The government has been too slow to respond to the “existential threat” faced by live theatre, music and other culture, a committee of MPs has said.
Minsiters “consistently failed to recognise” the challenges Covid-19 posed to the arts, the House of Commons culture select committee said.
Chair Julian Knight MP said a £1.57bn support package was “nothing more than an Elastoplast over a gaping wound”.
The government insisted it had “worked with urgency” to provide support.
The Department for Digital, Culture, Media and Sport (DCMS) disagreed that it had been too slow, saying thousands of organisations and hundreds of thousands of jobs in the sector had been saved by its furlough and loan schemes.
The DCMS also pointed to the “largest ever one-off cash injection into culture”, which was welcomed by many figures in the arts when it was announced earlier this month.
However, the national advisory body for theatres has warned that a “significant proportion” of theatres are expected to close due to the coronavirus crisis.
In written evidence to the committee, Andrew Lloyd Webber’s Really Useful Group confirmed it was losing more than £6 million a week in box office sales, with shows including London productions of Cinderella, Evita and The Phantom Of The Opera, all cancelled or postponed since lockdown.
‘A cataclysm in the arts’
Mr Knight, Conservative MP for Solihull, told BBC arts editor Will Gompertz: “The reality is we are facing a cataclysm in the arts and cultural space.”
What is needed is “not just a bailout” but a “long-term plan” that would enable the sector to “come out the other side”, he said.
“What we’ve seen is a lack of joined-up thinking across government,” he went on, suggesting “huge swathes of our cultural infrastructure” are at risk.
The committee said the cultural industries were likely to face mass redundancies. There could be a lasting impact on diversity, opportunities for audiences and workers, and the UK’s position as a cultural world leader, it said.
The help available was hampered by the “lack of spending power” at the DCMS, and “a fundamental misunderstanding” of what is needed, the committee said.
Mr Knight said: “Our report points to a department that has been treated as a ‘Cinderella’ by government when it comes to spending, despite the enormous contribution that the DCMS sectors make to the economy and job creation.”
The committee cited evidence that 70% of theatres and production companies could go out of business by the end of 2020, with more than £300m lost in box office revenue in the first 12 weeks of the coronavirus lockdown.

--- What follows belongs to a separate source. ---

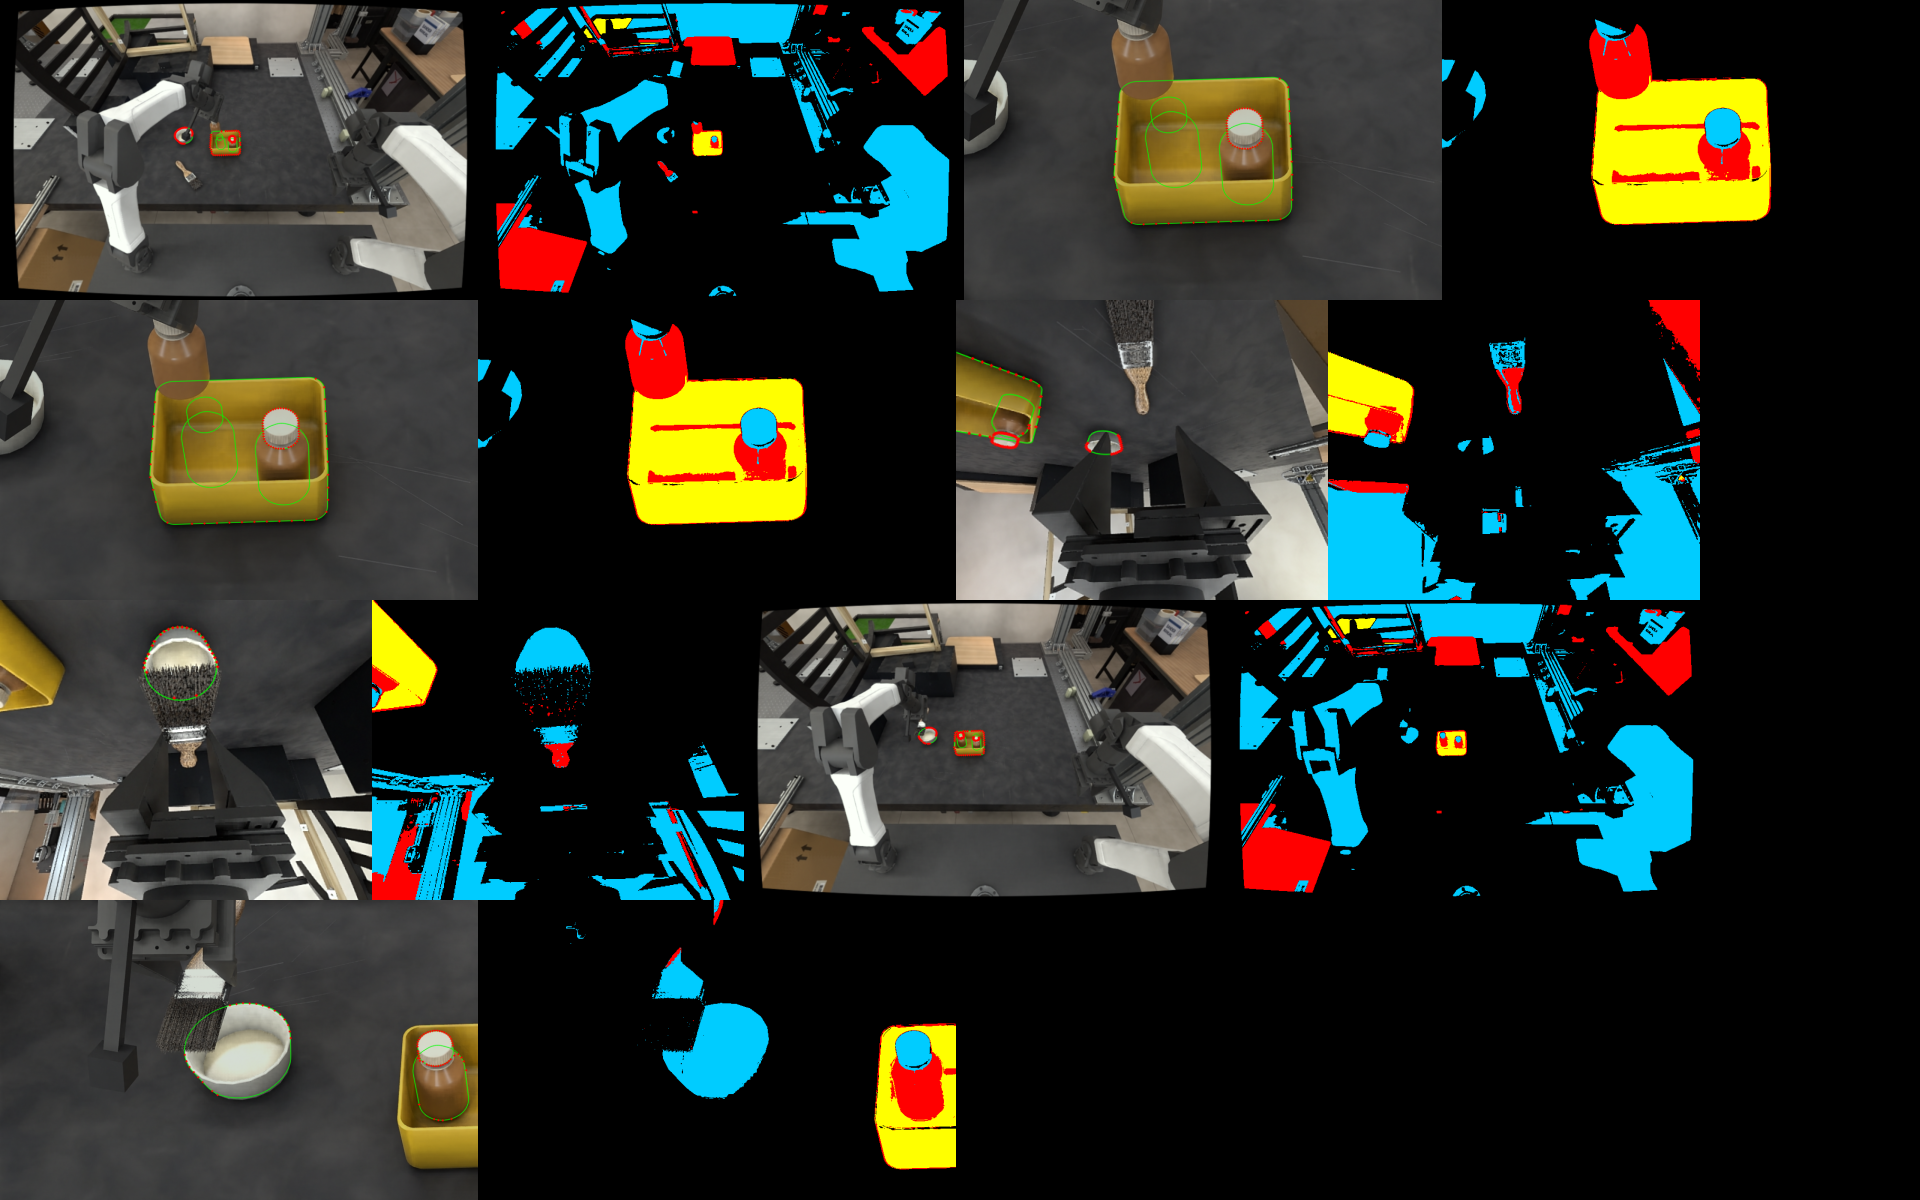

It also pointed to figures suggesting that 93% of grassroots music venues faced permanent closure and that 90% of all festivals would be cancelled this year.
The report recommended a “sector-specific recovery deal”, “clear, if conditional, timelines for reopening”, and “long-term structural support”.
It also called for continued support for workers and freelancers, and help for those who had fallen through the gaps in the current schemes.
Socially distanced audiences
And it said VAT relief on ticket sales should be extended until 2024 and that Theatre Tax Relief should be halved for the next three years.
The Old Vic and Shakespeare’s Globe were among those to submit evidence to the committee’s inquiry.
Last week it was announced that indoor performances with socially distanced audiences can resume in England from 1 August.
Yet the report said the announcement did not take into account “the lead times for performance, the challenges of social distancing or the concerns about audience behaviours”.
Responding to the report, a DCMS statement said: “We have worked with urgency, day-in-day-out since the start of the pandemic in providing support for our sectors and on plans to reopen them safely.
It added: “Our £1.57 billion investment is the largest ever one-off cash injection into culture in this country. We have also worked with our arms length bodies on additional emergency packages and provided billions in support to charities to help those most in need.”